As a people of great blessings and privilege, maybe it hurts us just too much to see the brokenness of this world. It's just not comfortable or pleasant to see so much injustice and unfairness. It ruins our days, clogs up our Facebook feed, settles into our cities, bothers our picture-perfect visions.

And I wonder if deep-down, we know we can't fix it therefore we don't want to feel it.

But, friends, maybe we are called to feel. To weep long. To let the brokenness break our hearts a little. To be affected deeply and fully. To enter in with empathy and sit for awhile.

Jesus would shortly raise Lazarus from the dead, yet he deemed it worthwhile to feel before He fixed. He sat in the loss with this family. It wasn't comfortable. It wasn't pleasant. It cost him his heart.

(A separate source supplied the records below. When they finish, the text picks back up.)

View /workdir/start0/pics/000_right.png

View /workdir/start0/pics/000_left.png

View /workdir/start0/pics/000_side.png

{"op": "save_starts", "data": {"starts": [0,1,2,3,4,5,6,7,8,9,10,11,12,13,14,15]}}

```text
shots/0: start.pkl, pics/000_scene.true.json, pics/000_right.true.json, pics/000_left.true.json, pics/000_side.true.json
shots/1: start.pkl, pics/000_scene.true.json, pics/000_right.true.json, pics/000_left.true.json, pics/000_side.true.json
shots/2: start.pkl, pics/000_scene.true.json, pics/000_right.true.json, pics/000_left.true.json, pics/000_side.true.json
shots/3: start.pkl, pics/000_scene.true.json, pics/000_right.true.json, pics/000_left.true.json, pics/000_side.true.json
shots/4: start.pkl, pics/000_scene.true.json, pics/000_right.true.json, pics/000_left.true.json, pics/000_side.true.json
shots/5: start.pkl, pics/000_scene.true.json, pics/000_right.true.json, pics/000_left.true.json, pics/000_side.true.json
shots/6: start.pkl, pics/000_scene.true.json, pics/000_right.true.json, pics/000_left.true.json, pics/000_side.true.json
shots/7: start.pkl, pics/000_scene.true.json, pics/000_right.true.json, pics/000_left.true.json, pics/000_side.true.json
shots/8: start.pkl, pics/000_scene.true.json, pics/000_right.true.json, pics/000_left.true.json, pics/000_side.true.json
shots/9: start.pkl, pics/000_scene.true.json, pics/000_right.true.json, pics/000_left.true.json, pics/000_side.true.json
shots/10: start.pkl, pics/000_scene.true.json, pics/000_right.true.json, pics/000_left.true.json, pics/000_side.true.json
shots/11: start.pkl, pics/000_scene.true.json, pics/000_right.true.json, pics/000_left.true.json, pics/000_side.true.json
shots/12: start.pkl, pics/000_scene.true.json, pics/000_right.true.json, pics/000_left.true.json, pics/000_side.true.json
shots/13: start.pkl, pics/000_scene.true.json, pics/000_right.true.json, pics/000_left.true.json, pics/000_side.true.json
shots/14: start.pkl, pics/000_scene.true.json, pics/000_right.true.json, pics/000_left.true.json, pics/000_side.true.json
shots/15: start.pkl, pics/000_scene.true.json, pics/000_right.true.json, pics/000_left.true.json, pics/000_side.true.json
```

Can we who wait on that same redemptive power for the fixing of our lives and our world still find it worthwhile to feel? Can we open our hearts and expose ourselves to the pain and trauma and mess of the un-fixable situations in our community and our world without skirting away? Can we choose to stay in a relationship, stick close to one who is grieving, willingly step into the hard places where hearts get battered and lives seem hopeless and just causes appear futile?

Friends, let's do just that. Let's be so full of compassion and empathy that it flows from our lives and our eyes, as we stand before the tombs of our Lazaruses.

May we be people who live real lives, up-close with dirt on our hands and with hearts that are sensitive enough to collectively weep over that which we long to see Jesus resurrect, change, redeem. May we be that passionate, that alive, that engaged as Christians today.